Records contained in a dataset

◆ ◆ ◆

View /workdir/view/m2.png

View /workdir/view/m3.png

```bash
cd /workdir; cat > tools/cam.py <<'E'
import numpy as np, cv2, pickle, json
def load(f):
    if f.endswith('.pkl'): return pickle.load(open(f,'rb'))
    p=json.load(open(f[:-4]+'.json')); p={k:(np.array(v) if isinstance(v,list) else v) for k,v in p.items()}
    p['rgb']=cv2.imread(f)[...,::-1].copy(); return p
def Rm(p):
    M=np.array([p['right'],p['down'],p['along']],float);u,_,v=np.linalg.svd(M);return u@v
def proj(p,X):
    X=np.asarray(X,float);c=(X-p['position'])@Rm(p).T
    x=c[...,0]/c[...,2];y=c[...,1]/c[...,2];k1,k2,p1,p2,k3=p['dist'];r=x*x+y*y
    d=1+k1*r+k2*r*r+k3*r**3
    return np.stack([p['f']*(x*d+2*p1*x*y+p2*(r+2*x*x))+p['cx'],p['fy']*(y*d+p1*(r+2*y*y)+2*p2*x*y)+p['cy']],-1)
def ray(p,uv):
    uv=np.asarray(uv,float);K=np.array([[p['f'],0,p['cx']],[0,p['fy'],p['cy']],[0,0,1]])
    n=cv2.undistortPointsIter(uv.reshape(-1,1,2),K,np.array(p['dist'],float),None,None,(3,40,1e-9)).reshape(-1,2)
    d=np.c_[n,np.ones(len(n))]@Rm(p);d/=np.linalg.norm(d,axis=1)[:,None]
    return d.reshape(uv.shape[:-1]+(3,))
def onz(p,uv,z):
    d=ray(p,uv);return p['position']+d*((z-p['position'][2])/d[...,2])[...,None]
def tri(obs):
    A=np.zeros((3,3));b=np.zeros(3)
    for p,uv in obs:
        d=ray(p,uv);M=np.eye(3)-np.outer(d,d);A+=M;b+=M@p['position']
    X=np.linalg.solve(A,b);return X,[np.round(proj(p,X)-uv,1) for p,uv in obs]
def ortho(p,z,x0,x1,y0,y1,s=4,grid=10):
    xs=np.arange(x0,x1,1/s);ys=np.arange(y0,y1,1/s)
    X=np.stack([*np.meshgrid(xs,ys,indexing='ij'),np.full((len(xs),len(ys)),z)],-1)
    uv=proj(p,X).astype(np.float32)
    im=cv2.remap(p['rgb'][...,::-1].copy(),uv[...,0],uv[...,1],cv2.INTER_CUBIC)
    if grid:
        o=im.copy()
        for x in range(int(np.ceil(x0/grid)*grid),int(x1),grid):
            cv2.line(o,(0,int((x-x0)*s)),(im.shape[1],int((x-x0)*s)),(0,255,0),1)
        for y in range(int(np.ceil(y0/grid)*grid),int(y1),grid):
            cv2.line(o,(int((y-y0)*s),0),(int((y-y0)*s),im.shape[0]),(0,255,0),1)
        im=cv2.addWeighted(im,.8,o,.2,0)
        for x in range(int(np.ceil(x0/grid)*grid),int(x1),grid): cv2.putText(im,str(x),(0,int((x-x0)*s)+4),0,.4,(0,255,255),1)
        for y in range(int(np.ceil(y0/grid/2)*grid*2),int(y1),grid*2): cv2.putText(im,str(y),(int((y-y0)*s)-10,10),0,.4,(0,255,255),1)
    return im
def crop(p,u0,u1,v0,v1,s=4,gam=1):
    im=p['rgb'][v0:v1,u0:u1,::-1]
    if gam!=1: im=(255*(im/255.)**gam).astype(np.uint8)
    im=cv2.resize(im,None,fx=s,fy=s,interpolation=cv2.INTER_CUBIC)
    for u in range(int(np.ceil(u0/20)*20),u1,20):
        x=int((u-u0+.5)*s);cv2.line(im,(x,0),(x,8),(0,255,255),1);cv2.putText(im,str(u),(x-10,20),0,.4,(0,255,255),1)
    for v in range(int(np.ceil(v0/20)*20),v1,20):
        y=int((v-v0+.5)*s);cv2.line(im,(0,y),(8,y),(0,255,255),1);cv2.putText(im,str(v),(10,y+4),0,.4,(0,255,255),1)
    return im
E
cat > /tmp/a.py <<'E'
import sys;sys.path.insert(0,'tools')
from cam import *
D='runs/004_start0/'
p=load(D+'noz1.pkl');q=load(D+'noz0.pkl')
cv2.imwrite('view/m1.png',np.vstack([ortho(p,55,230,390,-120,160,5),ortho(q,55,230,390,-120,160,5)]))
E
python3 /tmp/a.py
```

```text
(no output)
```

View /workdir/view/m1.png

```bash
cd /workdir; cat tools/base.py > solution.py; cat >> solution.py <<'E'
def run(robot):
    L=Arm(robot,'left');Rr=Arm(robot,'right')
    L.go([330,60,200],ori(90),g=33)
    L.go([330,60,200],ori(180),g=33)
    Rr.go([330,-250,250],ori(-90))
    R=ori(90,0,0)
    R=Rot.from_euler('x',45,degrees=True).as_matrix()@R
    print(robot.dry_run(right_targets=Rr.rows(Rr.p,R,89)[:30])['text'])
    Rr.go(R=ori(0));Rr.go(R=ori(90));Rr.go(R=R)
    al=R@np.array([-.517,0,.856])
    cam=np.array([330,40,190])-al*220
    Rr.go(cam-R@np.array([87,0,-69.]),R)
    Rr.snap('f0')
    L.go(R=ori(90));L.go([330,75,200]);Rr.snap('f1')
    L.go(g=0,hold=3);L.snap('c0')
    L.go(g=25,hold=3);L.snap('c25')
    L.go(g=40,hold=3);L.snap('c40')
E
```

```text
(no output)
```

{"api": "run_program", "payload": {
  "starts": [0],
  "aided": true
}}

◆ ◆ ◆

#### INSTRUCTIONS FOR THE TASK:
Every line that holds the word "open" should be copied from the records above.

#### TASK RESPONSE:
    if f.endswith('.pkl'): return pickle.load(open(f,'rb'))
    p=json.load(open(f[:-4]+'.json')); p={k:(np.array(v) if isinstance(v,list) else v) for k,v in p.items()}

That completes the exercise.